Now, just like we saw when we showed that the Cartan matrix determines the root system up to isomorphism, we can extend \phi to a map from the root system generated by X to the root system generated by Y. That is, a transformation of Dynkin diagrams gives rise to a morphism of root systems.

Unfortunately, the converse doesn’t necessarily hold. Look back at our two-dimensional examples; specifically, consider the A_2 and G_2 root systems. Even though we haven’t really constructed the latter yet, we can still use what we see. There are linear maps taking the six roots in A_2 to either the six long roots or the six short roots in G_2. These maps are all morphisms of root systems, but none of them can be given by transformations of Dynkin diagrams. Indeed, the image of any base for A_2 would contain either two long roots in G_2 or two short roots, but any base of G_2 would need to contain both a long and a short root.

However, not all is lost. If we have an isomorphism of root systems, then it must send a base to a base, and thus it can be seen as a transformation of the Dynkin diagrams.

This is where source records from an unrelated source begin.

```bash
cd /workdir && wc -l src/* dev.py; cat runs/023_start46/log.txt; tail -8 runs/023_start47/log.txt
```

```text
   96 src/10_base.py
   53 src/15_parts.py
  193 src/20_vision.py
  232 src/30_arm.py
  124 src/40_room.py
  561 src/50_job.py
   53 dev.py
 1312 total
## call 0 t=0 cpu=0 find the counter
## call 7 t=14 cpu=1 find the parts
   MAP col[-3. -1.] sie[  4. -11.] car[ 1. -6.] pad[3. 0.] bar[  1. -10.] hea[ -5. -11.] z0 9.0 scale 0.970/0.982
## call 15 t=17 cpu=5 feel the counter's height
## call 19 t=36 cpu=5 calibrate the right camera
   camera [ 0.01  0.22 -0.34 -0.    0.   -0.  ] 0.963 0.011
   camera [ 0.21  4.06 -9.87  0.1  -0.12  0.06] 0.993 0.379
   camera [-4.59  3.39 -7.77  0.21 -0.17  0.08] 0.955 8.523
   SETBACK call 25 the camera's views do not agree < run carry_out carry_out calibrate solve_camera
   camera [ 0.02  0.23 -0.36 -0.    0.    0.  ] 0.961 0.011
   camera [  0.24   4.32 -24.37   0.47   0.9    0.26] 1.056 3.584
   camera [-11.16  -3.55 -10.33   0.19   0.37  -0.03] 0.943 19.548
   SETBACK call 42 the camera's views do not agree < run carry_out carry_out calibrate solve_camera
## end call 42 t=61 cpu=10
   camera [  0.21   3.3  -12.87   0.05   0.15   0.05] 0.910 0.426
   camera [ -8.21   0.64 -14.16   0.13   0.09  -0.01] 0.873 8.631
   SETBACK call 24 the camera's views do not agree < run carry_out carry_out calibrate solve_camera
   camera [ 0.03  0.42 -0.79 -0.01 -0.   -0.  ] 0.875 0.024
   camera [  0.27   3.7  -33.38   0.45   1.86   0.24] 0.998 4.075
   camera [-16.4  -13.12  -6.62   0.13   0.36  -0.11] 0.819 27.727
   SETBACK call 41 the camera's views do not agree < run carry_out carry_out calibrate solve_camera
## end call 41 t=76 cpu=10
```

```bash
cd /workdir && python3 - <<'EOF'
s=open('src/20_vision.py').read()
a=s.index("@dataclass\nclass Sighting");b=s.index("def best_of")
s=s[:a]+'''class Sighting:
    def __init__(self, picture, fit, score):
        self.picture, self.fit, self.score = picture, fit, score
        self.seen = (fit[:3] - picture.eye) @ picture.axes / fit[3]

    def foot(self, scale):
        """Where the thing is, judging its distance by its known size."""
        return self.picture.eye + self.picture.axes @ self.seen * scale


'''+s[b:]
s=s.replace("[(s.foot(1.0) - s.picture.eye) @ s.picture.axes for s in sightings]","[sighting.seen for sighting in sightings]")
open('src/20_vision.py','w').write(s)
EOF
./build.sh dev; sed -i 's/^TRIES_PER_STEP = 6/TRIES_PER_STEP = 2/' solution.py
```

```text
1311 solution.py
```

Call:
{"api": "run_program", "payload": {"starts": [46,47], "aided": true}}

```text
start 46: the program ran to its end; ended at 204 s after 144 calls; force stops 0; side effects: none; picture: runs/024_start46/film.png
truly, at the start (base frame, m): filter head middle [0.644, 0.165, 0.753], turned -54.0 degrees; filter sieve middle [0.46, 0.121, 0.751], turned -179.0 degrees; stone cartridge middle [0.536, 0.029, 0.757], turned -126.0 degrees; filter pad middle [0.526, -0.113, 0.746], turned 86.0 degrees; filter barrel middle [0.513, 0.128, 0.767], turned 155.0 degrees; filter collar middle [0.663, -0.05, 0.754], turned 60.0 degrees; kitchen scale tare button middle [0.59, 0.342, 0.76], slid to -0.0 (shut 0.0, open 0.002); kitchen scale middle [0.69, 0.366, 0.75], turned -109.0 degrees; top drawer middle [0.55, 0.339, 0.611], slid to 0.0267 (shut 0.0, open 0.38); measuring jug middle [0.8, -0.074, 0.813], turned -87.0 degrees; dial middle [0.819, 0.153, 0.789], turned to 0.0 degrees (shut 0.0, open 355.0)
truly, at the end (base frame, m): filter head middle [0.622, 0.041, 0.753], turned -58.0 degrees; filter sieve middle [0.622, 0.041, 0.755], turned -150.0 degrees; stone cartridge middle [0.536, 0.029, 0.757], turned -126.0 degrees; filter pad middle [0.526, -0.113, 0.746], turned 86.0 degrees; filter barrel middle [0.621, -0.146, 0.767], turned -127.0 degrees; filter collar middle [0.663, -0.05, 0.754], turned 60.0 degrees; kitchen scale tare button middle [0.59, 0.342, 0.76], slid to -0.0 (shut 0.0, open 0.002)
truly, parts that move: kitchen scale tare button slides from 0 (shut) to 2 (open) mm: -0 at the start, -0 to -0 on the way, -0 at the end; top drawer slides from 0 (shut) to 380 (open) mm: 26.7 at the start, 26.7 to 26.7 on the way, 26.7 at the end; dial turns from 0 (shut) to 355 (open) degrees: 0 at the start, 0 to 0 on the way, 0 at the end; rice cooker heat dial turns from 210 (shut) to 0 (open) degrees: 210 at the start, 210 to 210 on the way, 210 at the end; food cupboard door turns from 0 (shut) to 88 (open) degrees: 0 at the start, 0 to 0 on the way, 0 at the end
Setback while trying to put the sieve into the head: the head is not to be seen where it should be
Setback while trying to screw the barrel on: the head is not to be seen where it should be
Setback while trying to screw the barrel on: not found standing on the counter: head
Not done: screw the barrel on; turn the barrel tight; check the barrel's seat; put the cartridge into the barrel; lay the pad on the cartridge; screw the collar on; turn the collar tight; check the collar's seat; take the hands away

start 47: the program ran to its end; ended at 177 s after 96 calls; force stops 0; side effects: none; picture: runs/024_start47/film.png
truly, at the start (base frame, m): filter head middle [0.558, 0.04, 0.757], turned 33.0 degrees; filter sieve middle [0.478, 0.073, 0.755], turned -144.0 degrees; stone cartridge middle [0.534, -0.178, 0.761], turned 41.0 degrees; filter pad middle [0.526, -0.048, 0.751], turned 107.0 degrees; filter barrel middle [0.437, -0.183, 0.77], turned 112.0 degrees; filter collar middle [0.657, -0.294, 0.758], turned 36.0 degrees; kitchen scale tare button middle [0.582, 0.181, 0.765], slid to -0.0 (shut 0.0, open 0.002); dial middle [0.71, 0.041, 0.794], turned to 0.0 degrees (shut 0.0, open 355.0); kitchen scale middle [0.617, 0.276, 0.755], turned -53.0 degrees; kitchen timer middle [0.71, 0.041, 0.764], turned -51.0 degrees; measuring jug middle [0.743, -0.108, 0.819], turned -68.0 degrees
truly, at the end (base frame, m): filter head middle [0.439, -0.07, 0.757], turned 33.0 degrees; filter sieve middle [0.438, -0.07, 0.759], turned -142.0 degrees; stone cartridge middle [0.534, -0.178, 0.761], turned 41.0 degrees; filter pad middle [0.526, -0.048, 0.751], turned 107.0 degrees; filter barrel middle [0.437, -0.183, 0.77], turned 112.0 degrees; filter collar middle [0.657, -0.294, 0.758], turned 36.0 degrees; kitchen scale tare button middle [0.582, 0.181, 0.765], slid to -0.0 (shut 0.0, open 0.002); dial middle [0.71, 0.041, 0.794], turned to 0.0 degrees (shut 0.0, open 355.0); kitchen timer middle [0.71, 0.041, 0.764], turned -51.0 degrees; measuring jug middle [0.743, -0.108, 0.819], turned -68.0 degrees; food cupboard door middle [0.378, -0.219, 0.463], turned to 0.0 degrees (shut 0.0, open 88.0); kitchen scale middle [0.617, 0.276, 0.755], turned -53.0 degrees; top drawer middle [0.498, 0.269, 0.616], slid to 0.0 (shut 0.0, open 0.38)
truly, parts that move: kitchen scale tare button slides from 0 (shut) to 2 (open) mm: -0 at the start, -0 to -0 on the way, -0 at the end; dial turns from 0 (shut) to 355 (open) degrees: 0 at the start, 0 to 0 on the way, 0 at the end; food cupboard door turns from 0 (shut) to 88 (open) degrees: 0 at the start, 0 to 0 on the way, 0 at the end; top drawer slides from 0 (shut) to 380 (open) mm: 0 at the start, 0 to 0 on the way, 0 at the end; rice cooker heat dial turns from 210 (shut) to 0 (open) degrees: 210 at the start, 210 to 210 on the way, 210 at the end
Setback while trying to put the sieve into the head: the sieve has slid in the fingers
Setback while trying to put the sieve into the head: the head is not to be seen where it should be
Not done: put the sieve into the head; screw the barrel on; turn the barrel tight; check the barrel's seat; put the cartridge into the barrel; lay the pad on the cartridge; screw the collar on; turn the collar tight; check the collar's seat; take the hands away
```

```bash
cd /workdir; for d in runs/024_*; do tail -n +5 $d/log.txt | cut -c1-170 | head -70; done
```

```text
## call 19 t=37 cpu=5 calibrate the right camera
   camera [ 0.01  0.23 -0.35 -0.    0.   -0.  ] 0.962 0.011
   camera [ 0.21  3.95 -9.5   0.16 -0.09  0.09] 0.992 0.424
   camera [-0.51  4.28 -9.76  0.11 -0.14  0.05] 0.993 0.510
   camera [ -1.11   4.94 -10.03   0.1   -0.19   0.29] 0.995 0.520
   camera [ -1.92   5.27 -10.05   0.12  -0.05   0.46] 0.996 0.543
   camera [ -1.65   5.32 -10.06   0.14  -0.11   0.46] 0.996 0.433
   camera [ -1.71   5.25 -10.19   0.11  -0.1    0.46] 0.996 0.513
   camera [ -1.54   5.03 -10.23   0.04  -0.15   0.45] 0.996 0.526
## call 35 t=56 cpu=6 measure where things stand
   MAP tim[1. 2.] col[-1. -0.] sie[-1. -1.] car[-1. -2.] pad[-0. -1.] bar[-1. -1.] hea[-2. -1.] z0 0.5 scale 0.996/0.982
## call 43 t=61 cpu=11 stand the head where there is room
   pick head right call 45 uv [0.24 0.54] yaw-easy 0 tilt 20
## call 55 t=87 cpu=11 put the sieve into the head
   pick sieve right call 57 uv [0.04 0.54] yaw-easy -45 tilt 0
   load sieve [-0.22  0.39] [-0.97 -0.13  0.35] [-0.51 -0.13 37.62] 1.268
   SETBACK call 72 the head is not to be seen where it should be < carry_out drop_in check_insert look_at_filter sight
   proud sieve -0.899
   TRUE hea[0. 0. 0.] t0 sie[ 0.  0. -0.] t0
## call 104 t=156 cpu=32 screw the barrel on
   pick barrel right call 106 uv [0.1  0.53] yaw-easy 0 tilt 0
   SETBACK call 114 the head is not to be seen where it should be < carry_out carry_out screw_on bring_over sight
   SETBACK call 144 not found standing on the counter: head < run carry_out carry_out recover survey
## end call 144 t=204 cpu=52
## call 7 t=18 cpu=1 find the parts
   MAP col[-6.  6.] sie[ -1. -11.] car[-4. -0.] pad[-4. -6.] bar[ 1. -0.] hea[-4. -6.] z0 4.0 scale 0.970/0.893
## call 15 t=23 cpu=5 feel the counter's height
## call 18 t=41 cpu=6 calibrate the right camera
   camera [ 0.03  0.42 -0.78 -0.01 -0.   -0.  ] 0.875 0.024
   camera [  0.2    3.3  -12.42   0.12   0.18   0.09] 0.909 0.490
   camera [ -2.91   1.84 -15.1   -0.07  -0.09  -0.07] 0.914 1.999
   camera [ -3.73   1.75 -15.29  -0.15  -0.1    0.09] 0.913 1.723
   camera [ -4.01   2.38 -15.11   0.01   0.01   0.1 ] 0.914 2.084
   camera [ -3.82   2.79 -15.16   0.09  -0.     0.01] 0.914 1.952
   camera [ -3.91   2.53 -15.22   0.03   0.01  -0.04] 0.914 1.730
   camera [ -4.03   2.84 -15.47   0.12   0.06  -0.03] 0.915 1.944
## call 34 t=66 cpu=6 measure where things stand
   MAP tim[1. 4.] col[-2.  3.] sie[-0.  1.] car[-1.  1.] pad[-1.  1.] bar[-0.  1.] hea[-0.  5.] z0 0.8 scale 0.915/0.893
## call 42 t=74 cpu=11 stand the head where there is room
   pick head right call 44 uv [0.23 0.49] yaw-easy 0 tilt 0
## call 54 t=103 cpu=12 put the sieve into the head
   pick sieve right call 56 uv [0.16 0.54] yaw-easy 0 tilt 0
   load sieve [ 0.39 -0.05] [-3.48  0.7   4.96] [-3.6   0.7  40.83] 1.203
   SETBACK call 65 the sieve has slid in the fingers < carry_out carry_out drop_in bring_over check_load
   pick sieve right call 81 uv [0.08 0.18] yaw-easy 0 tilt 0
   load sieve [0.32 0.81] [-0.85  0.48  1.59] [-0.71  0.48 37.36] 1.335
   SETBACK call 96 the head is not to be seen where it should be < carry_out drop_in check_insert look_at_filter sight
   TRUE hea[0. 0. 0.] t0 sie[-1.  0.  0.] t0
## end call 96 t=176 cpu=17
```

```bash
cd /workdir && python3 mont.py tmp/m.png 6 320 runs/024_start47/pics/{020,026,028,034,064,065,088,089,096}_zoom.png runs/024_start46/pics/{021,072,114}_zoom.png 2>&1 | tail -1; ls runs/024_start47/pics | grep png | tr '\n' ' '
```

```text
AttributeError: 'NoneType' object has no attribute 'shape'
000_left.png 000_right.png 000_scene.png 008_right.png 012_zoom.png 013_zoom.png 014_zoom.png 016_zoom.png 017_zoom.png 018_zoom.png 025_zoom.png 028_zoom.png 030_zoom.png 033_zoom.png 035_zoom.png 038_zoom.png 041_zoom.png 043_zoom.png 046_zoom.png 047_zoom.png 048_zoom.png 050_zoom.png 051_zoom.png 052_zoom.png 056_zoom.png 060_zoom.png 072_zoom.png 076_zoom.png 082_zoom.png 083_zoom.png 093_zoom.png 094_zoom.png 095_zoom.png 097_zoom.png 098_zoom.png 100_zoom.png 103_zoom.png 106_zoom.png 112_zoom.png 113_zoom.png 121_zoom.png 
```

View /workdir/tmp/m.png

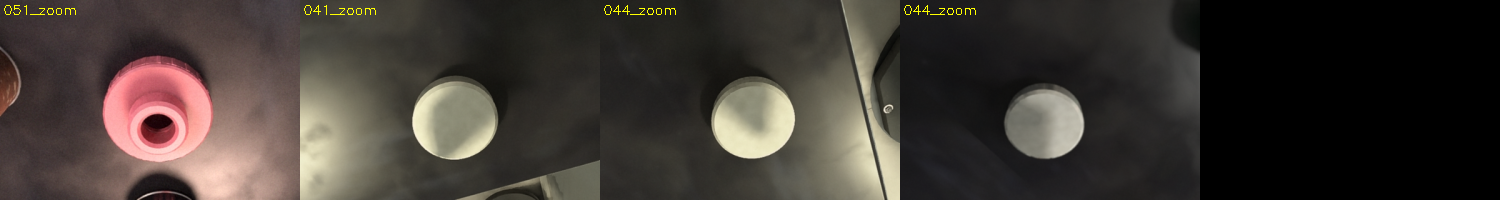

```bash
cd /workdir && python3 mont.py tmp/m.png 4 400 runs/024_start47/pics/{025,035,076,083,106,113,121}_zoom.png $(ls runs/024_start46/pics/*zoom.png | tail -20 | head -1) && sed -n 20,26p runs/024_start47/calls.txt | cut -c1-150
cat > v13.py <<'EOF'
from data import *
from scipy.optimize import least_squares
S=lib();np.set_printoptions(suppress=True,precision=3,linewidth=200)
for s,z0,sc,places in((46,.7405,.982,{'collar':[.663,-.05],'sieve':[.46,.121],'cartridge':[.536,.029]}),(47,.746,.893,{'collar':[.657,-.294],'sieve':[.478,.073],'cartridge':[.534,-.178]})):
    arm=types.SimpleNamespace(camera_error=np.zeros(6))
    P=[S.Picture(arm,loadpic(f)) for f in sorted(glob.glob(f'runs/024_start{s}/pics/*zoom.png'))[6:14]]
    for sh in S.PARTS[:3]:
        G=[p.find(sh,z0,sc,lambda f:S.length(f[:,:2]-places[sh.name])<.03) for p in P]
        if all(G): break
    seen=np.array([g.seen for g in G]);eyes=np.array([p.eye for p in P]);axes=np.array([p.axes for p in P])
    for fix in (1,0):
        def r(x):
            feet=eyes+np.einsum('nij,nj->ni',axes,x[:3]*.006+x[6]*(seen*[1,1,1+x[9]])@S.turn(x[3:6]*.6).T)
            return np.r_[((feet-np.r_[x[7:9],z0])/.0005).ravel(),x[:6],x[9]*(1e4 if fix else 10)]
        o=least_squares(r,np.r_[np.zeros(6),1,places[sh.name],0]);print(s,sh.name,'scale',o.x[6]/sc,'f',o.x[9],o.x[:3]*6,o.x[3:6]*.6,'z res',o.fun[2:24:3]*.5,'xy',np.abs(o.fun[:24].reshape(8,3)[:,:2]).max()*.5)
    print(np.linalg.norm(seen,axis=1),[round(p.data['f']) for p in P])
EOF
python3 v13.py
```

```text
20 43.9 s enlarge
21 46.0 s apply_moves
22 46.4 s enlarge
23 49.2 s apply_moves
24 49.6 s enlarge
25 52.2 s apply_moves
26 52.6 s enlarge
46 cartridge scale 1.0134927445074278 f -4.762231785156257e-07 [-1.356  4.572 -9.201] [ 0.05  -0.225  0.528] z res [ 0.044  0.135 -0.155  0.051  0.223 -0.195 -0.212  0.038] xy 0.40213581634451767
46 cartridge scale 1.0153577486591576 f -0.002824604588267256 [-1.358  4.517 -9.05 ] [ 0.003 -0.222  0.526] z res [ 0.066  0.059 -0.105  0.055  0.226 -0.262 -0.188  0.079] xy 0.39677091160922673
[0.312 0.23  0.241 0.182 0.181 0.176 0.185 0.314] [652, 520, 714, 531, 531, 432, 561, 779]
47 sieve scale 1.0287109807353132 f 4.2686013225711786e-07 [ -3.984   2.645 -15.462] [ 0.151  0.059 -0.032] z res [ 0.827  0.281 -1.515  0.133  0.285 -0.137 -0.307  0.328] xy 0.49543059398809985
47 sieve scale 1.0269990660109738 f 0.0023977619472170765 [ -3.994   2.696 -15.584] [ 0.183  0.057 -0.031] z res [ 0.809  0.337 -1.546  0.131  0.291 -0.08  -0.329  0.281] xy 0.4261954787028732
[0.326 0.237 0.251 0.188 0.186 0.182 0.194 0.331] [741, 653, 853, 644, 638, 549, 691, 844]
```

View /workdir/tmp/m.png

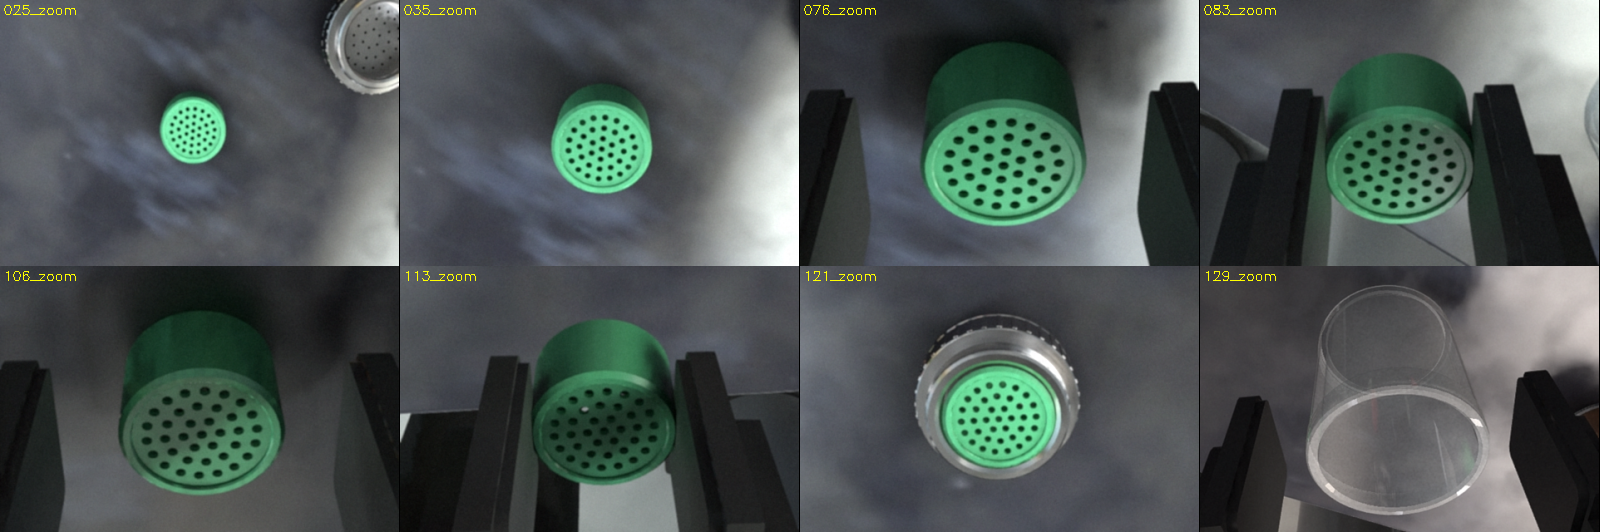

Indeed, an isomorphism of root systems gives rise to an isomorphism of Dynkin diagrams.

The other observation we want to make is that duality of root systems is easily expressed in terms of Dynkin diagrams: just reverse all the oriented edges! Indeed, we’ve already seen this in the case of B_n and C_n root systems. When we get to constructing G_2 and F_4, we will see that they are self-dual, in keeping with the fact that reversing the directed edge in each case doesn’t really change the diagram.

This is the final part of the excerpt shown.